Шовель разошелся: от возмущения голос его так и гремел. Покупатели в лавке стояли и слушали, — да его, наверно, слышно было и на улице. А нападать на Бонапарта теперь стало небезопасно: наша подлая Директория до того докатилась, что уже ни в чем не могла ему отказать, и одного его слова было достаточно, чтобы арестовать первого встречного. Патриоты, собравшиеся у нас, один за другим стали расходиться. Те, что немного задержались, были рады-радешеньки, когда Маргарита стала накрывать к ужину.
— Пошли, пошли! — воскликнул дядюшка Жан. — Желаем хорошего аппетита! Поздненько уже, а меня ждут в деревне.
И они ушли.
— Давайте садиться за стол, — мрачно сказал Шовель.

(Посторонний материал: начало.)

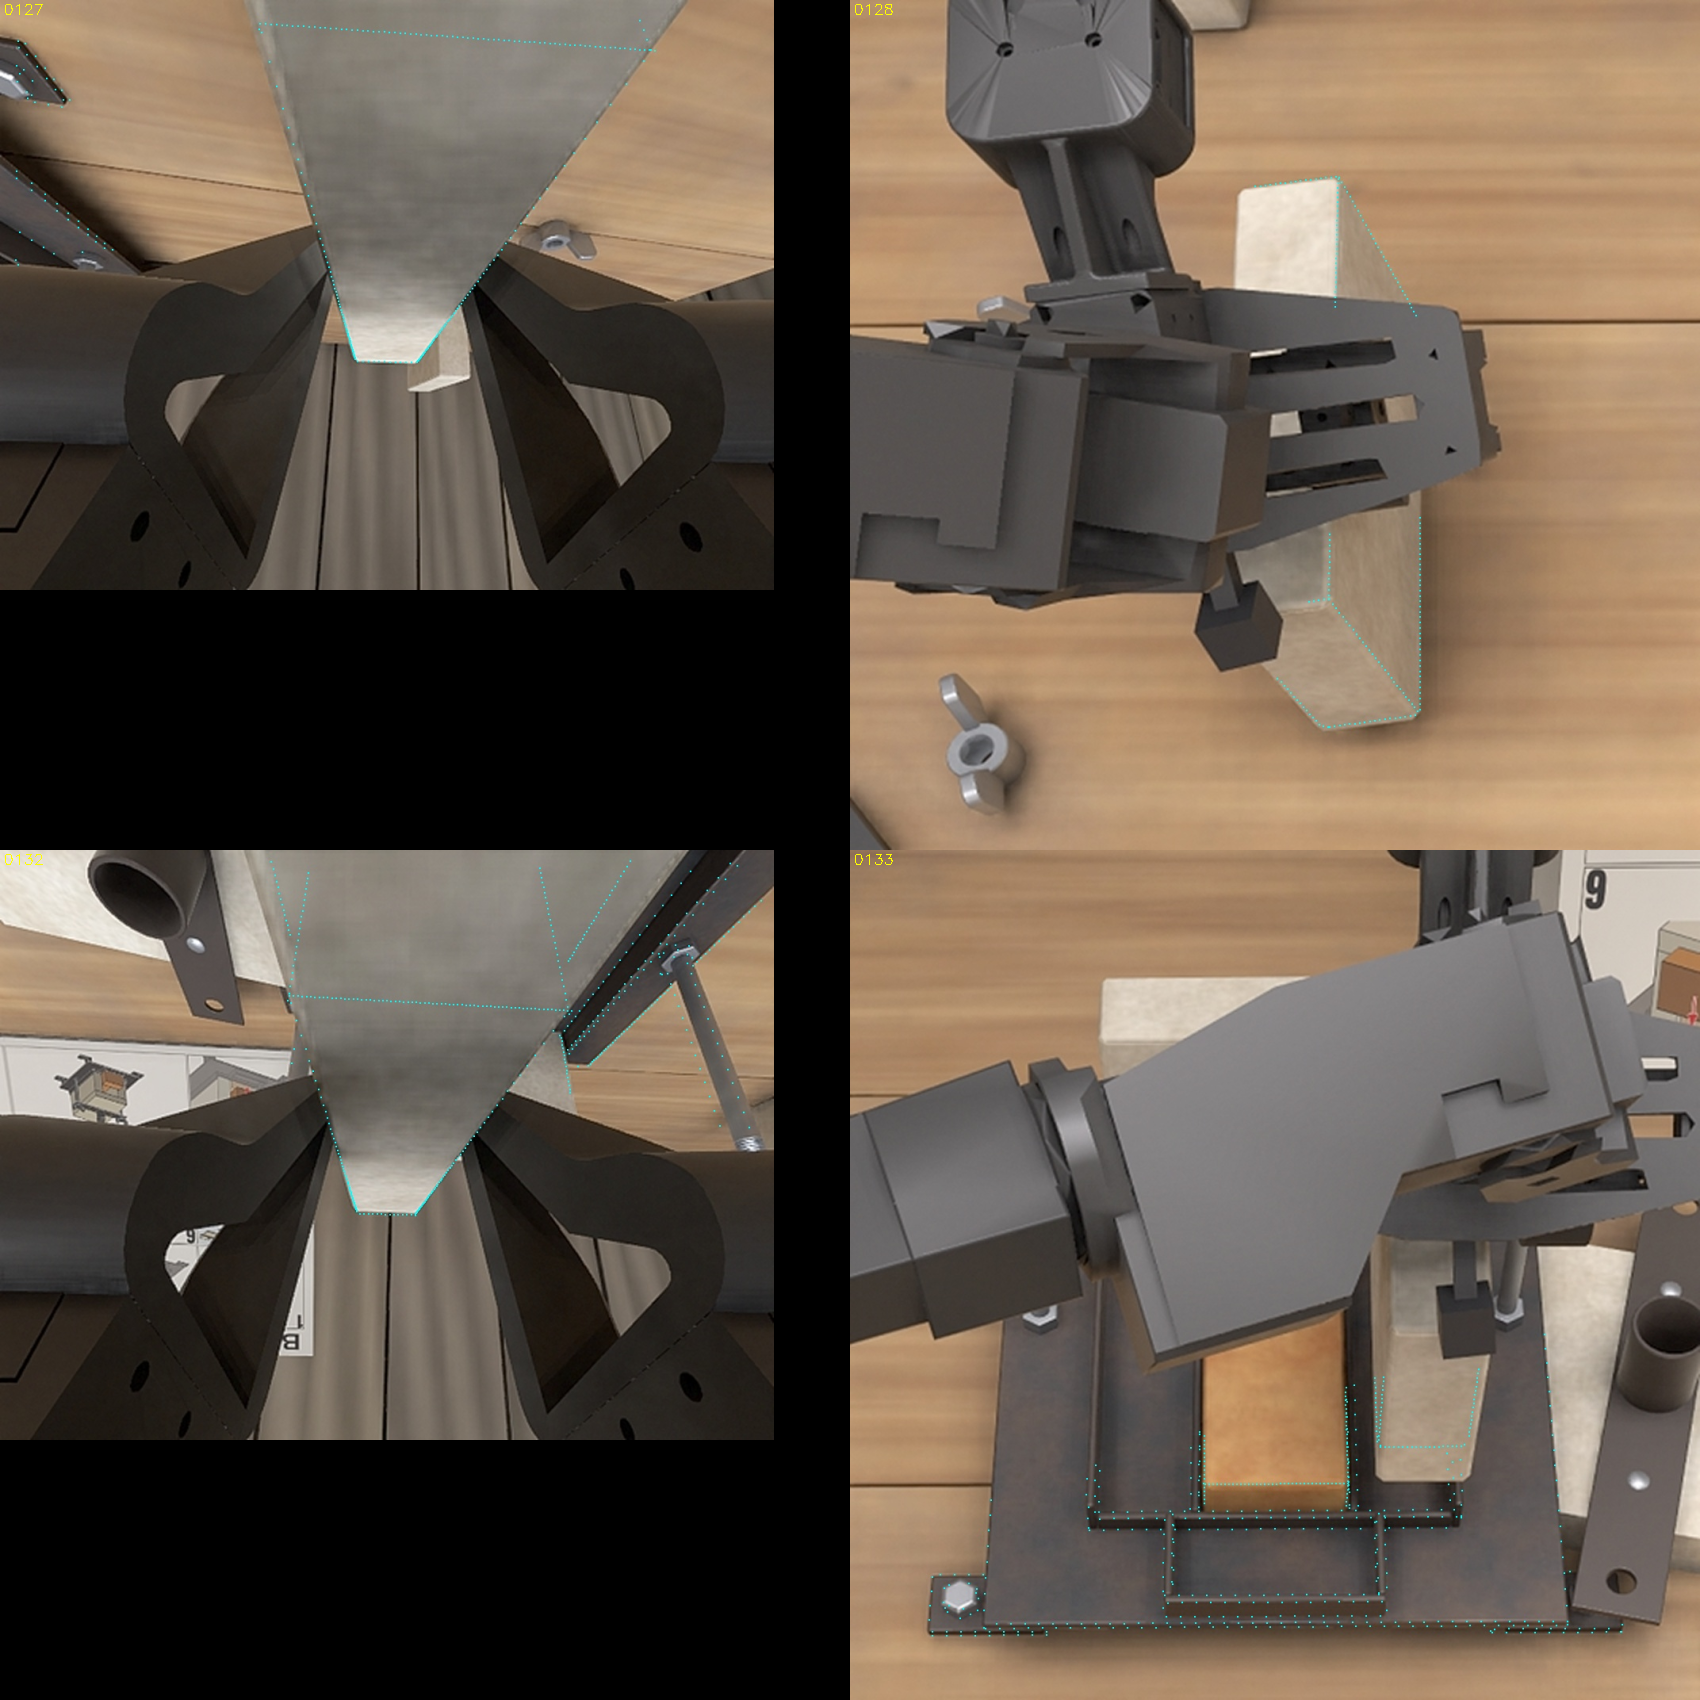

В этот вечер больше не было произнесено ни слова о политике, но я хорошо его запомнил. Из всего, что говорил тогда Шовель, было ясно, что он хорошо знал Бонапарта и давно его разгадал. Последующие события достаточно красноречиво показали, что он не ошибся.
Глава одиннадцатая
Через несколько дней стало известно, что Бонапарт уехал с Раштадтского конгресса, так ни до чего и не договорившись, и прибыл в Париж. На первых страницах всех газет можно было прочесть:
«Французская республика 16 фримера
Вчера около пяти часов вечера генерал Бонапарт прибыл в Париж. Исполнительная директория на будущей декаде устраивает ему торжественный прием во дворе Люксембургского дворца, который будет специально для этого украшен. Состоится обед на восемьдесят персон…» И так далее и тому подобное.